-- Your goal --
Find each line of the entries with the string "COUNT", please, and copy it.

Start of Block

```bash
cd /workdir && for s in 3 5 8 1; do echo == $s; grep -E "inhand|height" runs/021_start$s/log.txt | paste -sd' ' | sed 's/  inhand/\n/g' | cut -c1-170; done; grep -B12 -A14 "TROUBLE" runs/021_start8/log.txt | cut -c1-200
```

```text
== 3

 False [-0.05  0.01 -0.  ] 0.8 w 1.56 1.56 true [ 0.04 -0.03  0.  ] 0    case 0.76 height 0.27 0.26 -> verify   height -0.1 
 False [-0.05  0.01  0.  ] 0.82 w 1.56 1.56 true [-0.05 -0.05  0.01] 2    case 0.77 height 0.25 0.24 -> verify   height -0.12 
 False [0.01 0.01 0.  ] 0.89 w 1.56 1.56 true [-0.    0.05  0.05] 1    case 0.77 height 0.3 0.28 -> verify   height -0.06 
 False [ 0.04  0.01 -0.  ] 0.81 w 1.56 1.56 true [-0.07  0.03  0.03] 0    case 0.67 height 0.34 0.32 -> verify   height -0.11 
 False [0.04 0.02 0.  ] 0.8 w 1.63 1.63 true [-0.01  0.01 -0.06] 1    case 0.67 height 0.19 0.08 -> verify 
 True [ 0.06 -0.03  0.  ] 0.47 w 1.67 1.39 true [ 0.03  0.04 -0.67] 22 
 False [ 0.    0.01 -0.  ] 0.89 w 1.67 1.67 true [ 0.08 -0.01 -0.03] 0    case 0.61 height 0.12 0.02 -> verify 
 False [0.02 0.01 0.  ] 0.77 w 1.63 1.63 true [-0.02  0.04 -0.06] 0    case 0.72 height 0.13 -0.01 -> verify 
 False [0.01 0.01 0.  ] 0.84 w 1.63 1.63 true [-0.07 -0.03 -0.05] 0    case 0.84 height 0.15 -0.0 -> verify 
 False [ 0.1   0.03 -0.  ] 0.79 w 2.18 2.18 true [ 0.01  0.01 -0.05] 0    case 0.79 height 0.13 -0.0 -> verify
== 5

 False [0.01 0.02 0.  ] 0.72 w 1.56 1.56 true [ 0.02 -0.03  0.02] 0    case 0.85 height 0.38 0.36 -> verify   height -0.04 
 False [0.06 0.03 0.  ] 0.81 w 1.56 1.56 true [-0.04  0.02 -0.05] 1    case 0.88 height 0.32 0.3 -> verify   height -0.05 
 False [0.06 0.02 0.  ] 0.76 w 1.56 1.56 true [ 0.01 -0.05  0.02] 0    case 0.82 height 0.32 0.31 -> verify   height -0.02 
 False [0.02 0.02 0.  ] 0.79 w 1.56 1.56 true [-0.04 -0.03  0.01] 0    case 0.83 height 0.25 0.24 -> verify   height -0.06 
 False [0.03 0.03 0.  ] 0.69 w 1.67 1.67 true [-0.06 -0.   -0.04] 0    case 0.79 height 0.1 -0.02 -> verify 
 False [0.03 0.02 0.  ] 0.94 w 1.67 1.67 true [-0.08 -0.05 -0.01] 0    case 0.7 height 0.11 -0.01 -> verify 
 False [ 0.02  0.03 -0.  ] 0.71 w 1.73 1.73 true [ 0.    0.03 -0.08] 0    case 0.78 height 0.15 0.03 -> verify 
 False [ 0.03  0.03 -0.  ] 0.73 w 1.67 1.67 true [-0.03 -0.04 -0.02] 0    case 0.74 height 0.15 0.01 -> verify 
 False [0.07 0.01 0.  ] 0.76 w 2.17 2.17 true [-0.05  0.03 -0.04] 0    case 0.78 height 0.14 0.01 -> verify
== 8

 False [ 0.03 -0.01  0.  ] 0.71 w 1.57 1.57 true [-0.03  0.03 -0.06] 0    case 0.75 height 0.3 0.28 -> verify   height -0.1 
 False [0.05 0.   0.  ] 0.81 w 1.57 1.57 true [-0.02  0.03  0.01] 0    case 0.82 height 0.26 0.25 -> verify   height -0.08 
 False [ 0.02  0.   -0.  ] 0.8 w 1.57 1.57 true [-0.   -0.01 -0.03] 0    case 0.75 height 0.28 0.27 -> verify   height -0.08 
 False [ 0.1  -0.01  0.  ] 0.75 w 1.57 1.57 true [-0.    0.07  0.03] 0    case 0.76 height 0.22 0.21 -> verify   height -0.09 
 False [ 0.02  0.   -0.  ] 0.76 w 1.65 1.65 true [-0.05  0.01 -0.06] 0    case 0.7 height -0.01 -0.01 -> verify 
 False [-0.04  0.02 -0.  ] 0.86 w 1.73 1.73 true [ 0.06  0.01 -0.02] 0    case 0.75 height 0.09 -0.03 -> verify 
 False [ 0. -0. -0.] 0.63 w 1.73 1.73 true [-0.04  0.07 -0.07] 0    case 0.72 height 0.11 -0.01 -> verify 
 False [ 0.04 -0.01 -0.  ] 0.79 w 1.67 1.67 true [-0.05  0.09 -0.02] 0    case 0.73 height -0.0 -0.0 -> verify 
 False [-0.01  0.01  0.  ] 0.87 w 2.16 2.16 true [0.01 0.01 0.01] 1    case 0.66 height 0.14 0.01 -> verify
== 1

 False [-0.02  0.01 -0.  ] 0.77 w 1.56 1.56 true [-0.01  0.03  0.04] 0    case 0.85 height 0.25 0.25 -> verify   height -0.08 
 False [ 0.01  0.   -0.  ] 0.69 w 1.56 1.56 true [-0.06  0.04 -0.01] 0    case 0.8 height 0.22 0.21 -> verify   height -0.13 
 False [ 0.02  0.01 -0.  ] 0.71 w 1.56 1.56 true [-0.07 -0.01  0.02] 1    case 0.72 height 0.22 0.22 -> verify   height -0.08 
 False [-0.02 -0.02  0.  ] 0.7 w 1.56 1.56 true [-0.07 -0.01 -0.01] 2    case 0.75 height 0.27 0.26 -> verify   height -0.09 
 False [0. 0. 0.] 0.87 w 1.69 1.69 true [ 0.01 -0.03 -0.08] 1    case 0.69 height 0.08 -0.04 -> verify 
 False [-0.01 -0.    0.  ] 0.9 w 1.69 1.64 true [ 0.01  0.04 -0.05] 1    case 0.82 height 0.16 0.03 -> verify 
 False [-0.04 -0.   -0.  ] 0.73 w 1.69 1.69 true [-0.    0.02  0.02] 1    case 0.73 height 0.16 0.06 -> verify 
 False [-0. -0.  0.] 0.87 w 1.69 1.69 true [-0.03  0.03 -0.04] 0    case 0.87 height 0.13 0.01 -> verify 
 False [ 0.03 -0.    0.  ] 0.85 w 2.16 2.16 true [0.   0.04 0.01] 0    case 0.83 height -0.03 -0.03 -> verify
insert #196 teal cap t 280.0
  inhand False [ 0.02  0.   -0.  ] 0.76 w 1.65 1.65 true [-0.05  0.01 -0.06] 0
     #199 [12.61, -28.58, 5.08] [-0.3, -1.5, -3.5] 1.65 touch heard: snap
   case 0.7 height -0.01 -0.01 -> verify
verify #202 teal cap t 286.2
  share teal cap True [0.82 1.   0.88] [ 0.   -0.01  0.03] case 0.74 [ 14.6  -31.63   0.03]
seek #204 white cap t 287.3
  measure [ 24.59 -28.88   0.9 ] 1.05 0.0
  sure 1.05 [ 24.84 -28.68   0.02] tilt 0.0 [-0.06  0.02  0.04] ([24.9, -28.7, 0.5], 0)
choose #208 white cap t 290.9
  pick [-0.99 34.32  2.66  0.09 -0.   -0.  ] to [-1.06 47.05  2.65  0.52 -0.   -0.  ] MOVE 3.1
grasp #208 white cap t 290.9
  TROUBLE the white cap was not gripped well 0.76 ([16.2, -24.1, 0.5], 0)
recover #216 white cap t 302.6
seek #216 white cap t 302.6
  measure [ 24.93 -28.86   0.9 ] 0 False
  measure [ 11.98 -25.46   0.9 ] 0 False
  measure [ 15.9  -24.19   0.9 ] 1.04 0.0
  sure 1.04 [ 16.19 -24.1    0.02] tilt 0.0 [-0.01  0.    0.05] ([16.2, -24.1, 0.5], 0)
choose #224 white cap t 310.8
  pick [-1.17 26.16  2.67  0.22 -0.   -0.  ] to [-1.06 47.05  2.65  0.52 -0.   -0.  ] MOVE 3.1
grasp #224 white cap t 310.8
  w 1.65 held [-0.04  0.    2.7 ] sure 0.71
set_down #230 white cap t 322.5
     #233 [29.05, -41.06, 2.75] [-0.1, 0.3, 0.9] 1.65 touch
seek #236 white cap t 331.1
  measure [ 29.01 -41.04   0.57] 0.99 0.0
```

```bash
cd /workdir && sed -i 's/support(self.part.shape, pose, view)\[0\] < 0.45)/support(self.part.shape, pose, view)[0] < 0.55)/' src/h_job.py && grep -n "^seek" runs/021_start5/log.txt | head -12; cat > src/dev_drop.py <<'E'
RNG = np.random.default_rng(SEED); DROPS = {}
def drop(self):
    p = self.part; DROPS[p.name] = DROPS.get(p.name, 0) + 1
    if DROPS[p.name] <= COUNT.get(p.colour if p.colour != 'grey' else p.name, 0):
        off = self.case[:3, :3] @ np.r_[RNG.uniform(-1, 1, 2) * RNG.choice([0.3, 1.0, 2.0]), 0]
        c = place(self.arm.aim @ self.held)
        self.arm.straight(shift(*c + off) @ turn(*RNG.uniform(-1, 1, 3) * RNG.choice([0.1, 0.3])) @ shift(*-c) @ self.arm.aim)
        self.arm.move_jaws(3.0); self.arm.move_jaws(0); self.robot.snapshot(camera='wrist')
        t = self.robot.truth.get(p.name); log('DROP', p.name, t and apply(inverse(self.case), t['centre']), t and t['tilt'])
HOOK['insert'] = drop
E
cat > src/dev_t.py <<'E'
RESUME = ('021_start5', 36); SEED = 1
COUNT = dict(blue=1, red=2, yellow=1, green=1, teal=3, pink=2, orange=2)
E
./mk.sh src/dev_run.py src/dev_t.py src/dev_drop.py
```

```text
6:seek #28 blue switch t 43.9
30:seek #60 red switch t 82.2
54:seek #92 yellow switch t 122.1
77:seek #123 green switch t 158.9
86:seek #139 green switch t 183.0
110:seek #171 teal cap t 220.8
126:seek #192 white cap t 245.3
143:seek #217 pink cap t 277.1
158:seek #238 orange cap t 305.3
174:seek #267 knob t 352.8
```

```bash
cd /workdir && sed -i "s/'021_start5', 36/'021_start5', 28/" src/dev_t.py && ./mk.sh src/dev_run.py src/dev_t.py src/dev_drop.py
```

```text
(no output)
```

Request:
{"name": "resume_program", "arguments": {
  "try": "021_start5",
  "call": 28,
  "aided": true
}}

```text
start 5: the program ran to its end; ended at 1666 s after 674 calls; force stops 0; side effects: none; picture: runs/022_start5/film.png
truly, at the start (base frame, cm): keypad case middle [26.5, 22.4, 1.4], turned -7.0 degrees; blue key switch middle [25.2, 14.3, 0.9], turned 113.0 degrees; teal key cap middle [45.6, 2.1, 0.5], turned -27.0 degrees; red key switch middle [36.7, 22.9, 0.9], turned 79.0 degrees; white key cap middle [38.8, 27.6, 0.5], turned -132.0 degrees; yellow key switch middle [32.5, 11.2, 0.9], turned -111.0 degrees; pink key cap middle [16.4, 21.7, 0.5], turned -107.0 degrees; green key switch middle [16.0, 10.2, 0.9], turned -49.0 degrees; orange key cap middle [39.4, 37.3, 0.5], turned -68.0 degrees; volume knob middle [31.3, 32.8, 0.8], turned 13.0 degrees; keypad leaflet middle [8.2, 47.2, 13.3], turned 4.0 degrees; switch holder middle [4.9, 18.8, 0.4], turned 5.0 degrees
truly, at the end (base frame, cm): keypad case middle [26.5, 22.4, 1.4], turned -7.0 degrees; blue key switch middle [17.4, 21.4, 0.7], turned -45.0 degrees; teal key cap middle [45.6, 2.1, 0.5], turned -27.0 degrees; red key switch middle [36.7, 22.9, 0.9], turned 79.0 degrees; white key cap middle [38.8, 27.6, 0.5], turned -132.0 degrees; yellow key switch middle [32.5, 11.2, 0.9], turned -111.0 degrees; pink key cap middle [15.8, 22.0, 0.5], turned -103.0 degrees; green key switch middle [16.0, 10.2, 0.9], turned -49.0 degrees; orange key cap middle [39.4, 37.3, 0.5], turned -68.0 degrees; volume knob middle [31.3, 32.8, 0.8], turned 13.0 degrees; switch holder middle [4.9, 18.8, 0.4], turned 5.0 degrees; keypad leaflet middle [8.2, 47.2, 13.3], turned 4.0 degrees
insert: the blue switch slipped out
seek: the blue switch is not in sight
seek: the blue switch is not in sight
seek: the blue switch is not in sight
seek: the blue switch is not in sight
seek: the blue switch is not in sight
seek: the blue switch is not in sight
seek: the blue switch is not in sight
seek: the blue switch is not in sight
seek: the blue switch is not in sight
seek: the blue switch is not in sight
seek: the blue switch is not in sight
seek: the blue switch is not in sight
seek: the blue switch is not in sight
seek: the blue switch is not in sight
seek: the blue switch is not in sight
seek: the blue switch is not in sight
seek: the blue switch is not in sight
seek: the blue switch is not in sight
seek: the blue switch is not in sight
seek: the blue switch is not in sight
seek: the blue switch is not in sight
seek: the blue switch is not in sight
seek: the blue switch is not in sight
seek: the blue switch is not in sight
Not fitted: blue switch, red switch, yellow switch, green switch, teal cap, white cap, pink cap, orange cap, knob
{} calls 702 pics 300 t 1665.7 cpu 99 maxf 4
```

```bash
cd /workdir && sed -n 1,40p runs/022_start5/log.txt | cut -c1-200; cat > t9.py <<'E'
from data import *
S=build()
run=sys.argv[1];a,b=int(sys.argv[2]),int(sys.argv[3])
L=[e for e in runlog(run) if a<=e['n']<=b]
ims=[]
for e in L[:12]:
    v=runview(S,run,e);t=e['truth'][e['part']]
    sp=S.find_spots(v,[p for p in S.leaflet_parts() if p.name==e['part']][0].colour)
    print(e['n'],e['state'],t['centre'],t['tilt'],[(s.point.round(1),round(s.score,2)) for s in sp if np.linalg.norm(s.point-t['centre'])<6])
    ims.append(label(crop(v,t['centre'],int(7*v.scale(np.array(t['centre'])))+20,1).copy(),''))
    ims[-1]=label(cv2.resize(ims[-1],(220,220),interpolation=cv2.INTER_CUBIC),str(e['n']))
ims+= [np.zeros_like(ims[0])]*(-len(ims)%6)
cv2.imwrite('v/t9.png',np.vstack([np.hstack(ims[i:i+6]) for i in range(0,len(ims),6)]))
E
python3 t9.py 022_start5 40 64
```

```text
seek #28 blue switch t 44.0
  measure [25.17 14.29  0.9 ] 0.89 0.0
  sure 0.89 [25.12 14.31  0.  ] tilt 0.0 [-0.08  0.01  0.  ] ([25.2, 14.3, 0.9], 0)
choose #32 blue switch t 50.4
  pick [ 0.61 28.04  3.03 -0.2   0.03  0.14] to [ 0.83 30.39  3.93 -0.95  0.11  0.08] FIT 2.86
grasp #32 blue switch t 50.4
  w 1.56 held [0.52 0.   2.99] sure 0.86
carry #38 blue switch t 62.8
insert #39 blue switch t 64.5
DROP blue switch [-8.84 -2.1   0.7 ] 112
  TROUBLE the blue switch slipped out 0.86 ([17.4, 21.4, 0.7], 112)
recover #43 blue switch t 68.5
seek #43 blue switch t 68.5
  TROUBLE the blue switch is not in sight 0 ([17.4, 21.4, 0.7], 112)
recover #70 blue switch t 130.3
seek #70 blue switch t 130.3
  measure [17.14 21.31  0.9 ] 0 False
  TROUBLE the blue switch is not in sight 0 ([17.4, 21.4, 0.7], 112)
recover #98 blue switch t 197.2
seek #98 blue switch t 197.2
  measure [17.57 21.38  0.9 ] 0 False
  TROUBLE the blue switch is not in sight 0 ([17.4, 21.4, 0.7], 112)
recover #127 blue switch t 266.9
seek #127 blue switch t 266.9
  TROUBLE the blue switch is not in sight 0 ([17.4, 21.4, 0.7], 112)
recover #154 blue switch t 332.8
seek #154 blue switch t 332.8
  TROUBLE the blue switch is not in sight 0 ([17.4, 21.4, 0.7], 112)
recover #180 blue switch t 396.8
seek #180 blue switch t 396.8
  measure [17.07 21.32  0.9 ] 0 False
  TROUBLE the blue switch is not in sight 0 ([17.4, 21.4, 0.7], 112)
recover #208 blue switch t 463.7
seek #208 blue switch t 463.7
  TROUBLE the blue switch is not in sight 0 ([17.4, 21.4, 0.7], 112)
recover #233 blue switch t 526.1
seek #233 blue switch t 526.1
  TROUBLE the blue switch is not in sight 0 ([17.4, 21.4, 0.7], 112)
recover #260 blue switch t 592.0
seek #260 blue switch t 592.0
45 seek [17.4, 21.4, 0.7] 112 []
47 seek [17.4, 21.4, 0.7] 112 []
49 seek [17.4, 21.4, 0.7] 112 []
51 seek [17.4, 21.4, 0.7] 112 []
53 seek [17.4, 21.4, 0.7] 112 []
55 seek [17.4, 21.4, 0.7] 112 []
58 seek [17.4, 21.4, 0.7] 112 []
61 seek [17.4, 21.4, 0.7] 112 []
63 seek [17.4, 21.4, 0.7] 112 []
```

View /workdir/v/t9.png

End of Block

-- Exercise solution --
    if DROPS[p.name] <= COUNT.get(p.colour if p.colour != 'grey' else p.name, 0):
COUNT = dict(blue=1, red=2, yellow=1, green=1, teal=3, pink=2, orange=2)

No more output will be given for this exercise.